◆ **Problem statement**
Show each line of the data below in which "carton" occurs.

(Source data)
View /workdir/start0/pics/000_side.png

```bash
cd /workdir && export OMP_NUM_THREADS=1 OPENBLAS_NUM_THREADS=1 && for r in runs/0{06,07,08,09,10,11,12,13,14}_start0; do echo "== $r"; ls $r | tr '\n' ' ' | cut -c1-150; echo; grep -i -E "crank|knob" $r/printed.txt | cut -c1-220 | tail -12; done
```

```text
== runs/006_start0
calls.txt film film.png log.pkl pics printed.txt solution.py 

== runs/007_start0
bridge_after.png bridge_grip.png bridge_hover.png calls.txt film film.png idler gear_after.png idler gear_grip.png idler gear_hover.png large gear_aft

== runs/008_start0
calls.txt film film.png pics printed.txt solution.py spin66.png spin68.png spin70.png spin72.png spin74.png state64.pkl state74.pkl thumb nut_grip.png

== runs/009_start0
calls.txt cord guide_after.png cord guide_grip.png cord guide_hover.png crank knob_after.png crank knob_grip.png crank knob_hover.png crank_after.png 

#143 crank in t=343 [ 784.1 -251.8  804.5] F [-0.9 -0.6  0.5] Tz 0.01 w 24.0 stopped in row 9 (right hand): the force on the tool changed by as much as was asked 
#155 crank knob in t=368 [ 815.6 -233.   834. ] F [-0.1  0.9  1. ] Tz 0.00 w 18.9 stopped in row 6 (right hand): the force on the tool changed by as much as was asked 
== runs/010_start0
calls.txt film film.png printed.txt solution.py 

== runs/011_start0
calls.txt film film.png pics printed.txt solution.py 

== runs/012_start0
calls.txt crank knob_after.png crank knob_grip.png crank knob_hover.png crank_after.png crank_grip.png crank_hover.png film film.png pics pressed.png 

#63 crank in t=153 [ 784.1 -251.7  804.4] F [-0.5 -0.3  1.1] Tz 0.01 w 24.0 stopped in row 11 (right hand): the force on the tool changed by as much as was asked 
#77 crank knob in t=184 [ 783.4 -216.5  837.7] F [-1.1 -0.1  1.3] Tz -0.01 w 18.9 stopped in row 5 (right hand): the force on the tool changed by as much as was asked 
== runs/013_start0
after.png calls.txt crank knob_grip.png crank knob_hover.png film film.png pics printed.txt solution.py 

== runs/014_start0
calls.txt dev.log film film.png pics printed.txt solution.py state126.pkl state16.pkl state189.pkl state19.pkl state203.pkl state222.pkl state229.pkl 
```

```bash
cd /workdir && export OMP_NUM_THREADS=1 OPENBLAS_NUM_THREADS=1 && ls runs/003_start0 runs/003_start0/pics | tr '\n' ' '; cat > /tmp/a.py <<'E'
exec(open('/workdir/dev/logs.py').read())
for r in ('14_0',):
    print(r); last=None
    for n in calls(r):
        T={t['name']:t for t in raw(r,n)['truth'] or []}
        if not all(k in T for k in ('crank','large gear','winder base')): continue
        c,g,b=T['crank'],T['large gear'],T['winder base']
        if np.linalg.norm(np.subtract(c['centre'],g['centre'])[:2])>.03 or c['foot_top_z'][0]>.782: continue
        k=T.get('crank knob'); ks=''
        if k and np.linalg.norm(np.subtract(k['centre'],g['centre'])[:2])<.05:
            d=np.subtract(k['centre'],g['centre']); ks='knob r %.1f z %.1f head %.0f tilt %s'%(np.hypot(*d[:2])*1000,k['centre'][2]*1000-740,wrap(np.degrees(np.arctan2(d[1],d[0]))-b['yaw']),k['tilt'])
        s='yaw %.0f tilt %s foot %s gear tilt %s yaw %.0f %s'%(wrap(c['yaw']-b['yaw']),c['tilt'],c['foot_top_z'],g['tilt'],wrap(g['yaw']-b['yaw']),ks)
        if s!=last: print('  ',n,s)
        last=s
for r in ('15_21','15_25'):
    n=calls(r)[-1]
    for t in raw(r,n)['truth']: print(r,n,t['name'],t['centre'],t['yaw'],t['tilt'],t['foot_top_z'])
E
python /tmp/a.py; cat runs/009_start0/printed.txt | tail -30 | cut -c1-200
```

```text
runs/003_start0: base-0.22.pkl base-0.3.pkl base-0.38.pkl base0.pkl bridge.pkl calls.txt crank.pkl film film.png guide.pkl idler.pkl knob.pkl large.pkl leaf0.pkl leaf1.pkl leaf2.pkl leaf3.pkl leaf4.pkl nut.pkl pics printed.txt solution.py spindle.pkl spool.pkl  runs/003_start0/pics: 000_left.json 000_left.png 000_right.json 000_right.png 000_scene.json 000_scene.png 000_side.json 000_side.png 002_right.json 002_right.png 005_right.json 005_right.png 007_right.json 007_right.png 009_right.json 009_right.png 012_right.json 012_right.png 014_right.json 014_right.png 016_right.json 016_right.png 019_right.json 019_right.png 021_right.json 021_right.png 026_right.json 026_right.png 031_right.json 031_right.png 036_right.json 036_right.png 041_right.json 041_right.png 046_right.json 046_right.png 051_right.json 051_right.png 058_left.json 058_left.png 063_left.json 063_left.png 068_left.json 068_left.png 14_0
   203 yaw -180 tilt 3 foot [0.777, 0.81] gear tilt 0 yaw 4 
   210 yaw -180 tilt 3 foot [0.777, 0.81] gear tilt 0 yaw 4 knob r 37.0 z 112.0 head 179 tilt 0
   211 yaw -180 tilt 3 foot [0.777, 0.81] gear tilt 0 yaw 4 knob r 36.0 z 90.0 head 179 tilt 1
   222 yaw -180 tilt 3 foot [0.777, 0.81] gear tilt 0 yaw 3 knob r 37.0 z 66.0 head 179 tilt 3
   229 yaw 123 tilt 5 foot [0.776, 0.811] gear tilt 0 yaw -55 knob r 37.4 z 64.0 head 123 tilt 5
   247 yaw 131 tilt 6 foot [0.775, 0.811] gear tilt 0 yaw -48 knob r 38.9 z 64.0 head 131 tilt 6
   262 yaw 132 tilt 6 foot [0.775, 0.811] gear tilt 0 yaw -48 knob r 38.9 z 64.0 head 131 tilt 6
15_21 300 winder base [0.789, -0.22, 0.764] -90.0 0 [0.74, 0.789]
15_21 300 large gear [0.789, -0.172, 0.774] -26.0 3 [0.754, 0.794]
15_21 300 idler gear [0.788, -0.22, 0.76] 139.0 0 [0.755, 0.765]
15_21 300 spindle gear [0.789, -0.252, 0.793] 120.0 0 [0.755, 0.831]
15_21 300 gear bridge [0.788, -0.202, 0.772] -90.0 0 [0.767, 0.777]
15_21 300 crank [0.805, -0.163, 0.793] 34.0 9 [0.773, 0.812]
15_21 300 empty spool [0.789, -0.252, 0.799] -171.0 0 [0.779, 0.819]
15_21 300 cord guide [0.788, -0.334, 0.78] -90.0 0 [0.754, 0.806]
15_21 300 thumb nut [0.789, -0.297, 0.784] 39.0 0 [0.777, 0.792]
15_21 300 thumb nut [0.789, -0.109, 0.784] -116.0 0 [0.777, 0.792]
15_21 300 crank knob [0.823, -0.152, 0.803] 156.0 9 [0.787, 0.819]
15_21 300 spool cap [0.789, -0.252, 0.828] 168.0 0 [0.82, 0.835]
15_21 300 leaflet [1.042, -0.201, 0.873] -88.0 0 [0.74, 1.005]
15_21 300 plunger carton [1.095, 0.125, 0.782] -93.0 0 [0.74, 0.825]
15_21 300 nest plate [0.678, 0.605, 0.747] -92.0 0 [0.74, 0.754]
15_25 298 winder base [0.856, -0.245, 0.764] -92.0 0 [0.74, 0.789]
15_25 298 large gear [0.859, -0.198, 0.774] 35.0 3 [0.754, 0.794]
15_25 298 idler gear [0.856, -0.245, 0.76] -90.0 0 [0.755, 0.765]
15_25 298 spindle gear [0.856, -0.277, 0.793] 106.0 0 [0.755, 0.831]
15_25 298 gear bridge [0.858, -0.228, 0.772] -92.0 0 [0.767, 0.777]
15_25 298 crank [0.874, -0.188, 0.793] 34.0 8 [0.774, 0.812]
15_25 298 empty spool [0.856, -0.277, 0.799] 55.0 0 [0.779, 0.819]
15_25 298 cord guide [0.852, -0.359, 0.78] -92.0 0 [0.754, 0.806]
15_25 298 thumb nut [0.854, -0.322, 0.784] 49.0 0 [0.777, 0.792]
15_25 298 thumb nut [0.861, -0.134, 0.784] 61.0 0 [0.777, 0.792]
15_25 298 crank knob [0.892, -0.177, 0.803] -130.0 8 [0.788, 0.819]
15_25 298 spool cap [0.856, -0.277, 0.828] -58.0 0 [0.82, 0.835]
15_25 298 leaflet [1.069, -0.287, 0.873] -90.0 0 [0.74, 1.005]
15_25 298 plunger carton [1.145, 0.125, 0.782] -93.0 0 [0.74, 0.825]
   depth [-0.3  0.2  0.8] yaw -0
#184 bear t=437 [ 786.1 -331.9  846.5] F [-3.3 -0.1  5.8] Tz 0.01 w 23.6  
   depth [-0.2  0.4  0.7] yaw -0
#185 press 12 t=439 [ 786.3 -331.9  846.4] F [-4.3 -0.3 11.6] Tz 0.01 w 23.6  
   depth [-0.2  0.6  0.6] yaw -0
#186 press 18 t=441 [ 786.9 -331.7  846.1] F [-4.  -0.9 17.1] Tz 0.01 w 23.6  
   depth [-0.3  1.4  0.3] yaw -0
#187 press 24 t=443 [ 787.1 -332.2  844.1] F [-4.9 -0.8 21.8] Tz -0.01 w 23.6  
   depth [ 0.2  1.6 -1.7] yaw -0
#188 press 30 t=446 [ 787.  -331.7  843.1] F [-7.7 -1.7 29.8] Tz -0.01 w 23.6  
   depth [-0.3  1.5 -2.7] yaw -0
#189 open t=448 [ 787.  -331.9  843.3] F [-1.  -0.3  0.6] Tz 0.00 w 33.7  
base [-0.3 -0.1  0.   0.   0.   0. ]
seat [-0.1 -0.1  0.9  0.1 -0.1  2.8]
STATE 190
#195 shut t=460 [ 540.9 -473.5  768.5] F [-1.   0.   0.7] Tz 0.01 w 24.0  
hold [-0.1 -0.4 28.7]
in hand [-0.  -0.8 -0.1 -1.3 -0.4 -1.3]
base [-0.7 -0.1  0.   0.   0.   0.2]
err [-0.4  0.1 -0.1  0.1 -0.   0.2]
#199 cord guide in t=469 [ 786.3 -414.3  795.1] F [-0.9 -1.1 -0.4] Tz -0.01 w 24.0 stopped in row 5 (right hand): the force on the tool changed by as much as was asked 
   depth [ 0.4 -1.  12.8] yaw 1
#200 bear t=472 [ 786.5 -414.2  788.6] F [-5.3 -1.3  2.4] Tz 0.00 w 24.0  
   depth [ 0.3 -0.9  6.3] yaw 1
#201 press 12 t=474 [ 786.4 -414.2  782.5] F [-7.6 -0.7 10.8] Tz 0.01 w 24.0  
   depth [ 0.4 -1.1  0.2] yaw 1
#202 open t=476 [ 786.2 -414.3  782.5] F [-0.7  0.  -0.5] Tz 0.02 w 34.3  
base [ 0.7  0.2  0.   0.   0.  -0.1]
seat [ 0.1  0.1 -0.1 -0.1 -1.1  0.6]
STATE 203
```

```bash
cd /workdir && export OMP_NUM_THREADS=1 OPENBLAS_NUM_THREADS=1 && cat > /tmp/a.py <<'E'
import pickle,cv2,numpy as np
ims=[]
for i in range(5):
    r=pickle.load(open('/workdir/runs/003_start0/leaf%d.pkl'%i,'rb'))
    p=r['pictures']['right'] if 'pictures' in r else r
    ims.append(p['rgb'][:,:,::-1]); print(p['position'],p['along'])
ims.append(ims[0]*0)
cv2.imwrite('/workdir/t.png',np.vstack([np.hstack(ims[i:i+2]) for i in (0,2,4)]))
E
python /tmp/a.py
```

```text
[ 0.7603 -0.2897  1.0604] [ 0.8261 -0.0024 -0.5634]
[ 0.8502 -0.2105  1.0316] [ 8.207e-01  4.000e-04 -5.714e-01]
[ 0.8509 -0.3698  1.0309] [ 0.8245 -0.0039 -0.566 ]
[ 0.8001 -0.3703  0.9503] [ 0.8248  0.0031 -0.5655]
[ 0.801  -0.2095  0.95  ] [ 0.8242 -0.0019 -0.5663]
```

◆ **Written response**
15_21 300 plunger carton [1.095, 0.125, 0.782] -93.0 0 [0.74, 0.825]
15_25 298 plunger carton [1.145, 0.125, 0.782] -93.0 0 [0.74, 0.825]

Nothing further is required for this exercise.